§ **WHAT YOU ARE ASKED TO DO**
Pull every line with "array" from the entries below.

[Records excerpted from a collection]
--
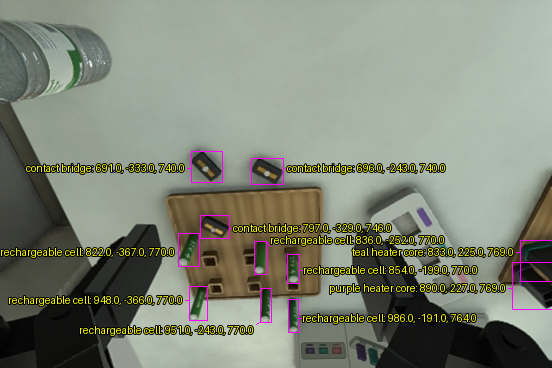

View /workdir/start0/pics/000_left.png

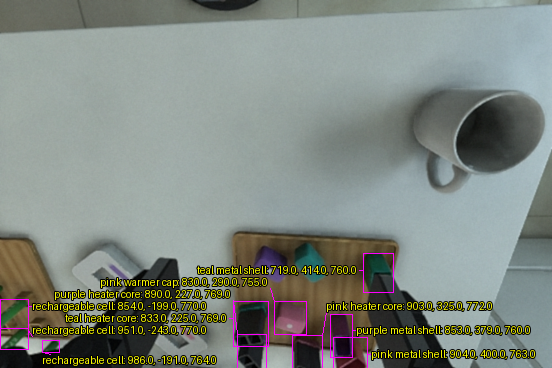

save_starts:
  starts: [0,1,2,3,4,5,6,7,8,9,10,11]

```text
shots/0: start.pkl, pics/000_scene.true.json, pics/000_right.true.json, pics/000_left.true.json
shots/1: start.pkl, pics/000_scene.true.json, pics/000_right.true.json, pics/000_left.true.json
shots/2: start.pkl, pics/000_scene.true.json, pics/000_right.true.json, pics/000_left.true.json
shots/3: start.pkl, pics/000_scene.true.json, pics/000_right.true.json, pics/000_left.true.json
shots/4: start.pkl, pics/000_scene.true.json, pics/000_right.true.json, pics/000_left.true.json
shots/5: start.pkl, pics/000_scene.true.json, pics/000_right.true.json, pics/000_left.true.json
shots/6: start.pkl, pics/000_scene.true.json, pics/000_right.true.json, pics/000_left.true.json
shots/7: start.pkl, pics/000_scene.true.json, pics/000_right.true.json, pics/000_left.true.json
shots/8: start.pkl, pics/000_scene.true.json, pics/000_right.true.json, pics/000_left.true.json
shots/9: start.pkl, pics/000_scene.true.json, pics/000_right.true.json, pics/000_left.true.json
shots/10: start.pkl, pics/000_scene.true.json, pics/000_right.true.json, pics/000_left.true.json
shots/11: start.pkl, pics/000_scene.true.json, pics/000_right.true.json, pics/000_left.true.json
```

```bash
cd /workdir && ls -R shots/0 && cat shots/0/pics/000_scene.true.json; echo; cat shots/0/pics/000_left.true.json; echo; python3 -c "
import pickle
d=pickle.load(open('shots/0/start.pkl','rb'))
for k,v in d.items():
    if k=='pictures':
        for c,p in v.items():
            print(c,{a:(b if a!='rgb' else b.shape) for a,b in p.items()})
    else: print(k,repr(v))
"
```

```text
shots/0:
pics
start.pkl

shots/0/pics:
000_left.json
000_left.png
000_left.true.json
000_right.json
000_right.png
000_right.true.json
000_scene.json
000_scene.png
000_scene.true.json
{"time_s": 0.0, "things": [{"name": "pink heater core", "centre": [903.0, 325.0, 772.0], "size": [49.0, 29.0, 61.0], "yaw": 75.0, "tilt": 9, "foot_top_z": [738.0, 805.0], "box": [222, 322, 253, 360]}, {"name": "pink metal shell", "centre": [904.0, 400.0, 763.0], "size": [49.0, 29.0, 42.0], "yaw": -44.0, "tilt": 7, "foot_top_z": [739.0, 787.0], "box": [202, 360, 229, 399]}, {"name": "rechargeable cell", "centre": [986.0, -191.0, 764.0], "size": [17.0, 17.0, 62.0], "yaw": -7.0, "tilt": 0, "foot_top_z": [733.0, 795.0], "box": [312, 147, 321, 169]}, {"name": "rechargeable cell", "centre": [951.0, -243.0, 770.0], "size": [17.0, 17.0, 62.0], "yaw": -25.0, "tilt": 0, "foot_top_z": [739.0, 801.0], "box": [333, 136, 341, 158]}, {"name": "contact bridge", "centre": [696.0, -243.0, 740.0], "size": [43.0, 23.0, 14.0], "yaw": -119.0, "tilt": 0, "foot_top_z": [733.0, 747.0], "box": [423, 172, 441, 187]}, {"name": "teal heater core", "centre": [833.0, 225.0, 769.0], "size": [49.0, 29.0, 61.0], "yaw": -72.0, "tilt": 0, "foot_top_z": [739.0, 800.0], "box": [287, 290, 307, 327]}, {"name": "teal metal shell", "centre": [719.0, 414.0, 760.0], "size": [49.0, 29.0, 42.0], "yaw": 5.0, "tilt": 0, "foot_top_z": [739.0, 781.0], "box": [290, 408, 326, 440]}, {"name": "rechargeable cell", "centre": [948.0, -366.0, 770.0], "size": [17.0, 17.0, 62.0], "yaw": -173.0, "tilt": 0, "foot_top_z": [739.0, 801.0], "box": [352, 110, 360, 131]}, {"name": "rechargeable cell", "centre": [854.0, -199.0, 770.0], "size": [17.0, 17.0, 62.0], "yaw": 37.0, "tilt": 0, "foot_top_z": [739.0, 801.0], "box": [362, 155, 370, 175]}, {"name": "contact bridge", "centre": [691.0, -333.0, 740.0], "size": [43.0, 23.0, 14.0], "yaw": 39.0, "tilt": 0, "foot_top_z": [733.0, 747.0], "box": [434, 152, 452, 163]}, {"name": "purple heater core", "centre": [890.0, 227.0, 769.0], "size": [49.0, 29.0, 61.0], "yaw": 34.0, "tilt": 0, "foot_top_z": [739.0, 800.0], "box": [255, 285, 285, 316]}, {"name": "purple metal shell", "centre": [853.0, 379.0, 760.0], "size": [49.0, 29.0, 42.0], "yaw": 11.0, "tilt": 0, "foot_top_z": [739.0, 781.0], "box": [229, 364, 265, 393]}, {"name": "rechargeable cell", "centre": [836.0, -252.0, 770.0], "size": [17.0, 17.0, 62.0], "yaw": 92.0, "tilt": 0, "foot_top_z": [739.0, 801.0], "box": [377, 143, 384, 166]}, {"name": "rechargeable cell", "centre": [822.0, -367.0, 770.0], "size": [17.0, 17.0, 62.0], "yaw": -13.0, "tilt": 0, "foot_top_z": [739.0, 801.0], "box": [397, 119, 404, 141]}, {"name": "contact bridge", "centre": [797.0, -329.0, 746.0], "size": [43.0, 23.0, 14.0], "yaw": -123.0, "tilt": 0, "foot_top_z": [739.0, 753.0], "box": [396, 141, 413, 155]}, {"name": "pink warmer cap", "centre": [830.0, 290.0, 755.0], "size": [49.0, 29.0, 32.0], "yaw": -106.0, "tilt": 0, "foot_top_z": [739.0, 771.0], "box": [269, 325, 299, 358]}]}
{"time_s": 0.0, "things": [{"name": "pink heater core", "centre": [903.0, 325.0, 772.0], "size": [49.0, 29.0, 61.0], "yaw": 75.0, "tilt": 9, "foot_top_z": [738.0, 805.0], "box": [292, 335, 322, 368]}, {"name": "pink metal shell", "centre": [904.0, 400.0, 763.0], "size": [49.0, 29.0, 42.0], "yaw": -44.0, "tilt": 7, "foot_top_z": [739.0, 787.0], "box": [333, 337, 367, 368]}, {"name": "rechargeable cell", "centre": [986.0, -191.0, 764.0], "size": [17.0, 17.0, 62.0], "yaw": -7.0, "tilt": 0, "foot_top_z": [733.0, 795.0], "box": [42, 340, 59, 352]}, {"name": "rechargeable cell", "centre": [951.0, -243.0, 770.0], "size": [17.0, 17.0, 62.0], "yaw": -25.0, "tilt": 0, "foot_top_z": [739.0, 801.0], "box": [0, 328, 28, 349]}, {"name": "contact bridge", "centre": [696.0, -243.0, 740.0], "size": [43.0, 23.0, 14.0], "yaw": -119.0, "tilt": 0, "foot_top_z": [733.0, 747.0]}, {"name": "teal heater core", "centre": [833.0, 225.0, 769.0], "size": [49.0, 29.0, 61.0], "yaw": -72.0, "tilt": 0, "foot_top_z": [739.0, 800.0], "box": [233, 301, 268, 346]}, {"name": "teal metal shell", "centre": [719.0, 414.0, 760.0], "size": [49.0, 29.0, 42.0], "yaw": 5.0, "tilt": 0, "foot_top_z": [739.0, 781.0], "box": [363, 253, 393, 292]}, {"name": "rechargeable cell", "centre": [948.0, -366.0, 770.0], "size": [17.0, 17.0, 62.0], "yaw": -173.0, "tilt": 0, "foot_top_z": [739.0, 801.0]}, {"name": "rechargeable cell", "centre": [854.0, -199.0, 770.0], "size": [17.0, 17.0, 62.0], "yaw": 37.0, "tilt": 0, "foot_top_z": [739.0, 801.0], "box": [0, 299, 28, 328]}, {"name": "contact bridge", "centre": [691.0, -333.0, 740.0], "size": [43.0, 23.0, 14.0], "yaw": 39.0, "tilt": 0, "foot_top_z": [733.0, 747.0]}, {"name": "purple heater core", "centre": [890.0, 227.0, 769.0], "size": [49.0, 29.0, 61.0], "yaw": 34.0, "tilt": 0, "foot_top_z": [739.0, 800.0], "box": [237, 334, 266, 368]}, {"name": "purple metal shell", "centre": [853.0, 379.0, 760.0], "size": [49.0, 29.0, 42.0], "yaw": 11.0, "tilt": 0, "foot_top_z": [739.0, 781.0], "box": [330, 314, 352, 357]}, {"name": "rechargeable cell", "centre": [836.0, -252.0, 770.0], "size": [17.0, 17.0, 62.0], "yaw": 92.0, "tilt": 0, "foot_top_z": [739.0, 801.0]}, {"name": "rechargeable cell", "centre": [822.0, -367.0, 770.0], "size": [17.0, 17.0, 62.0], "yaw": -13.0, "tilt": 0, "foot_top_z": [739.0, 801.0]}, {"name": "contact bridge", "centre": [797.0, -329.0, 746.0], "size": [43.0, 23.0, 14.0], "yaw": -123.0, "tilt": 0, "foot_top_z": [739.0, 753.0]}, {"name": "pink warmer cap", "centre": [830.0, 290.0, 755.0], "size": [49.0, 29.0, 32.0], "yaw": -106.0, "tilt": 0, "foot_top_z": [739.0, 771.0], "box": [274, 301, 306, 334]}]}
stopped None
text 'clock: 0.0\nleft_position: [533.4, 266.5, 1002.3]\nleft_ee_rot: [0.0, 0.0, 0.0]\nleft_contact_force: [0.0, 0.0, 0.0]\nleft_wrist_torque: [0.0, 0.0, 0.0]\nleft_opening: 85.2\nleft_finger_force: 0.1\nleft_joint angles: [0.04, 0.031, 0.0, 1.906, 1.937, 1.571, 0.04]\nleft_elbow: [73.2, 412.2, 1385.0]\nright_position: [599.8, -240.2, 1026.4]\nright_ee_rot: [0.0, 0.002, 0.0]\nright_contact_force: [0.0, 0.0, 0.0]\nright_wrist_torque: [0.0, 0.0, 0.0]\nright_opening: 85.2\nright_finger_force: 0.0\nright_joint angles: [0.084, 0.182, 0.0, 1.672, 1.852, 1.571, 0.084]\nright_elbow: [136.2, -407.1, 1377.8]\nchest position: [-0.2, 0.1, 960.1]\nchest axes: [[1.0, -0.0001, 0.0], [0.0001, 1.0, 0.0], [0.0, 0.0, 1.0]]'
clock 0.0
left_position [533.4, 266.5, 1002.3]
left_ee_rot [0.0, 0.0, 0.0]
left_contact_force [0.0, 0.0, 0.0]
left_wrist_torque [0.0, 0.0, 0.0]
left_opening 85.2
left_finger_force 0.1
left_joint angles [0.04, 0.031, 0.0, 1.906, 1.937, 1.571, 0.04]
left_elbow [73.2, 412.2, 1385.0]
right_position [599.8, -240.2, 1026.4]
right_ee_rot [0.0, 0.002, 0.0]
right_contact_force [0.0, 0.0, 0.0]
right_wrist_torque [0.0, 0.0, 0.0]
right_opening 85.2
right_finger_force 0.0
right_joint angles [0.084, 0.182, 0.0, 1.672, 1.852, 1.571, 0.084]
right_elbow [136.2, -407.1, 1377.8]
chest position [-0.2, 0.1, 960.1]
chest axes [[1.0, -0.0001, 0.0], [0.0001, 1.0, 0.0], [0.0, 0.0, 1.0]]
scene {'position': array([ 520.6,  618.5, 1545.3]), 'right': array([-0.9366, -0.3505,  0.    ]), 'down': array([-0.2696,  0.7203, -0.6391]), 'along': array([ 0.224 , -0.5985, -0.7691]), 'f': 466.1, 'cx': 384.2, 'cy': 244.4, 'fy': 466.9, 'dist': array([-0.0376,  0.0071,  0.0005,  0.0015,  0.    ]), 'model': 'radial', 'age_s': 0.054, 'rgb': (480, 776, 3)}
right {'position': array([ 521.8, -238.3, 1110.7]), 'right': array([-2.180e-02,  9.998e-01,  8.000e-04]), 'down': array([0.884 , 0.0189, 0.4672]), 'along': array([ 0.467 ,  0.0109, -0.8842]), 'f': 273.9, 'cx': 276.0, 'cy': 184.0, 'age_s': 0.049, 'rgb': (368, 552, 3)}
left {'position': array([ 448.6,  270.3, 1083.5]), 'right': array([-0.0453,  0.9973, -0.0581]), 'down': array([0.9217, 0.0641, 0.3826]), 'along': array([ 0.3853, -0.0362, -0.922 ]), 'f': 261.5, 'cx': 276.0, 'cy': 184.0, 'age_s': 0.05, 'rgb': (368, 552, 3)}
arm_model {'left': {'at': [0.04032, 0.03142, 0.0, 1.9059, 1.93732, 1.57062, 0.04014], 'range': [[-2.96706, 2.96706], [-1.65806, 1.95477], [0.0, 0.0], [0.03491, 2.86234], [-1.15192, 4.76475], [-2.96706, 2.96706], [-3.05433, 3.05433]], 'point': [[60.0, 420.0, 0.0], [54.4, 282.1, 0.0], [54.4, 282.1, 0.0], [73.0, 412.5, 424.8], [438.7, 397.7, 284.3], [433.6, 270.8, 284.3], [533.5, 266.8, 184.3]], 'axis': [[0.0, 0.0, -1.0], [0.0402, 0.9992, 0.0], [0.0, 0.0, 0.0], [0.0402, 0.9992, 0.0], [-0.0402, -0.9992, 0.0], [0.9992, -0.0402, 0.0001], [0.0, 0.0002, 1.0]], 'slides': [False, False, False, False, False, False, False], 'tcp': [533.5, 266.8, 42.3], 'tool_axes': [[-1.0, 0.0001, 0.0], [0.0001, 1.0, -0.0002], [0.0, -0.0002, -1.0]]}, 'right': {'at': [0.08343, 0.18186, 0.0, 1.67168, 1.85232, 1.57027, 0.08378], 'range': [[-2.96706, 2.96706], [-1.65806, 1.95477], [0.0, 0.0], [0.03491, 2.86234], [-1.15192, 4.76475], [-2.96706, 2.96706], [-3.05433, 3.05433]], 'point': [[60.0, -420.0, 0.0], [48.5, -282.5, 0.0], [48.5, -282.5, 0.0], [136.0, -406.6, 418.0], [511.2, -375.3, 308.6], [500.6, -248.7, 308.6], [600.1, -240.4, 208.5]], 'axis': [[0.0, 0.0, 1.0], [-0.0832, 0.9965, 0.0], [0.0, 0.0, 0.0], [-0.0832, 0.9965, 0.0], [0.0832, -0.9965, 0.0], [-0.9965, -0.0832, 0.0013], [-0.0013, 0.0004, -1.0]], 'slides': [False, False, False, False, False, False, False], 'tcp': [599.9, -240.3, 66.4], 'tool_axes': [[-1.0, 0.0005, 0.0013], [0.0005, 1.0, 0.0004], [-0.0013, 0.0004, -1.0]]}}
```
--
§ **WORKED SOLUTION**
scene {'position': array([ 520.6,  618.5, 1545.3]), 'right': array([-0.9366, -0.3505,  0.    ]), 'down': array([-0.2696,  0.7203, -0.6391]), 'along': array([ 0.224 , -0.5985, -0.7691]), 'f': 466.1, 'cx': 384.2, 'cy': 244.4, 'fy': 466.9, 'dist': array([-0.0376,  0.0071,  0.0005,  0.0015,  0.    ]), 'model': 'radial', 'age_s': 0.054, 'rgb': (480, 776, 3)}
right {'position': array([ 521.8, -238.3, 1110.7]), 'right': array([-2.180e-02,  9.998e-01,  8.000e-04]), 'down': array([0.884 , 0.0189, 0.4672]), 'along': array([ 0.467 ,  0.0109, -0.8842]), 'f': 273.9, 'cx': 276.0, 'cy': 184.0, 'age_s': 0.049, 'rgb': (368, 552, 3)}
left {'position': array([ 448.6,  270.3, 1083.5]), 'right': array([-0.0453,  0.9973, -0.0581]), 'down': array([0.9217, 0.0641, 0.3826]), 'along': array([ 0.3853, -0.0362, -0.922 ]), 'f': 261.5, 'cx': 276.0, 'cy': 184.0, 'age_s': 0.05, 'rgb': (368, 552, 3)}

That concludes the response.